Konuşmanın faydaları

Haberin Devamı

İçişleri Bakanı Atalay “demokratik açılım” ya da “Kürt açılımı” konusunda görüş almaya devam ediyor. CHP ile MHP’nin görüşlerini henüz alamadı, ama DSP’ninkini aldı. DSP diğer muhalefet partilerinden çok da kopmak istemiyor, ama konuşarak önemli bir eşiğin daha aşılmasını sağladı.

DSP Genel Başkanı Masum Türker’in, Atalay ile görüşmesinde meşhur “kırmızı çizgiler”den resmen söz edilmesi yerinde olmuştur. Adına “kırmızı çizgi” denilerek önemi vurgulanan iki unsur var ve her ikisinin de kamuoyunca paylaşıldığı biliniyor. Biri, “üniter devlet” diğeri de “tek resmi dil Türkçedir” meselesi. Her iki konuda da kimileri farklı görüşleri savunabilir, onlara başka türlüsünün neden düşünülmeyeceğini anlatmak durumunda olan da yine siyasettir.

***


DSP Genel Başkanı Türker’in, İçişleri Bakanı’na da söylediği önemli bir öneri bulunuyor: Seçim barajının sıfıra inmesi ve bütün partilerin demokratik yarışıyla gerçekleşecek bir seçime gidilmesi. Önerilen, “demokratik açılım” kavramı içinde yer alması gereken bir unsurdur ve sadece Kürt vatandaşların değil, bütün vatandaşların Meclis’te tam temsilini sağlayacaktır.

Türker’in üzerinde durduğu bir önemli unsur da Başbakan’ın bizzat direksiyon başına geçmesidir.

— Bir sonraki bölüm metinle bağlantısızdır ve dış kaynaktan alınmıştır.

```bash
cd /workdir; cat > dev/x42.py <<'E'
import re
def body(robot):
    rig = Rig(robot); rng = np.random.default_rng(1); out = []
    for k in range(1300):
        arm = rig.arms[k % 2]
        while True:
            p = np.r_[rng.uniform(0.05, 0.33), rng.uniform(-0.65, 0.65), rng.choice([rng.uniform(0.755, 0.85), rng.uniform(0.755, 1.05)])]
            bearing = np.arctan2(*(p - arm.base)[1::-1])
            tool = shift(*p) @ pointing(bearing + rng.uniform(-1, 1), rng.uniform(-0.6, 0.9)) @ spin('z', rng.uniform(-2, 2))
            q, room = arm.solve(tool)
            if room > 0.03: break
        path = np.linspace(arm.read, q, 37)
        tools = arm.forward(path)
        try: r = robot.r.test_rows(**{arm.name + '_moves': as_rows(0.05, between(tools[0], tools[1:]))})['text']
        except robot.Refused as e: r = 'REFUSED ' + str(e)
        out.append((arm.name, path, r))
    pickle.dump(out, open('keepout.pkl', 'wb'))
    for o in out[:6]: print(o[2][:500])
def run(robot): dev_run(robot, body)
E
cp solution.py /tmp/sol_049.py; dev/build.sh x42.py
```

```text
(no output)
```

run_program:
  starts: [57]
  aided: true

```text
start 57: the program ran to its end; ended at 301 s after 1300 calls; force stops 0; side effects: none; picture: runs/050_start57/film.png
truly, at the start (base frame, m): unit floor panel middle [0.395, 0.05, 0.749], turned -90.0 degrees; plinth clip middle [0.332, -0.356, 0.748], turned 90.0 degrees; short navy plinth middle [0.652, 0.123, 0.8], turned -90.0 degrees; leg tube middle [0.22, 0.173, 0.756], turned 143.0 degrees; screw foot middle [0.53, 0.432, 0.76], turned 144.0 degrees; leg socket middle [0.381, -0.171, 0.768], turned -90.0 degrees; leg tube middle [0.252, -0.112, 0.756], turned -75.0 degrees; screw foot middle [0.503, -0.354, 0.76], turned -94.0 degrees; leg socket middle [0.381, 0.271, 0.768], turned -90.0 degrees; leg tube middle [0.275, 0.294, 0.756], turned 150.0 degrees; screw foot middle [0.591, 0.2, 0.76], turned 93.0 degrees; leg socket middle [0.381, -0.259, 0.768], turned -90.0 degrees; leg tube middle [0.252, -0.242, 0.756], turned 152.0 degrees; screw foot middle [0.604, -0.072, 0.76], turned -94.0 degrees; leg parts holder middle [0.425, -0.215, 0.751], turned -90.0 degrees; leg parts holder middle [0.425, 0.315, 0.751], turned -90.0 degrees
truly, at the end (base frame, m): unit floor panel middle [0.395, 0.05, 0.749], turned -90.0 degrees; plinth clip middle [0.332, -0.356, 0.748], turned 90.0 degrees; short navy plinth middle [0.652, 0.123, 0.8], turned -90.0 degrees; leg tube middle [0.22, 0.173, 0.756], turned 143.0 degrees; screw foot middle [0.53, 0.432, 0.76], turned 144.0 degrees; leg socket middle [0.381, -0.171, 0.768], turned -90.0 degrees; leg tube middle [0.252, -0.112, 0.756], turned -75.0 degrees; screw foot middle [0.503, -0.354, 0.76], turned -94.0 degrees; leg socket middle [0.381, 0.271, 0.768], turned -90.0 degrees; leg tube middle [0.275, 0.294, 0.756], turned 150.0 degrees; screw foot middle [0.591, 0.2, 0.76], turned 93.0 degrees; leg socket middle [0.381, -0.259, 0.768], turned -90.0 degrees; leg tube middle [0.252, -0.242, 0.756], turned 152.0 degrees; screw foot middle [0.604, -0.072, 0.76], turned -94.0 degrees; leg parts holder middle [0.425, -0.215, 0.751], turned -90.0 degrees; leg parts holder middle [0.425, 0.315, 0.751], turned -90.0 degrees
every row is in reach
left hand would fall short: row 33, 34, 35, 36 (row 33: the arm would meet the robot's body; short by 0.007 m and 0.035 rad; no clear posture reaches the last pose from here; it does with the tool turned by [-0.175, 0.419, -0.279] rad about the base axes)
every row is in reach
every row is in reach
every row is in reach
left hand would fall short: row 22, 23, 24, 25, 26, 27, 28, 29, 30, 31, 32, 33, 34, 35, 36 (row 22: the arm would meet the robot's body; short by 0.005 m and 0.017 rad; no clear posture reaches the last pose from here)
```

Başbakan’ın DTP Genel Başkanı Türk’ü “AKP Genel Başkanı” sıfatıyla kabul etmesi, koordinasyonun görevi çok farklı bir alanda olan bir bakanlıkça, İçişleri Bakanlığı eliyle yürütülmesi gibi “oyunlara” hızla son verilmeli ve bütün çalışmalar Başbakan tarafından yürütülmelidir.

***


Türker’in Atalay ile görüşerek bazı konulara dikkat çekmesinin kuşkusuz bu sürece önemli faydaları olacaktır. Başbakan’ın “işin başına geçmesi” önemlidir.

Ayrıca, konu “demokratik açılım” olarak niteleniyorsa açılımın toplumsal hayatın başka alanlarına da yayılması ve seçim barajının sıfırlanması gibi meselelerin de bu çerçevede ele alınması gerekiyor.

AKP hükümeti, Başbakan’ın önceki gün Meclis’te yaptığı konuşmayla “siyasi irade”sini hem siyasi bir çerçevede hem de insani boyutlarıyla en güçlü şekilde ortaya koydu.

Bu iradenin içinin “doldurulması”, içeriğinin oluşması da hâlâ toplumun en geniş katılımının sağlanmasına bağlıdır.

DSP görevini yaptı, sivil toplum örgütleri de yapıyor.

CHP ile MHP de bu sürece korkuyla değil güvenle bakmayı başarırlarsa kazanan, Türkiye olacaktır.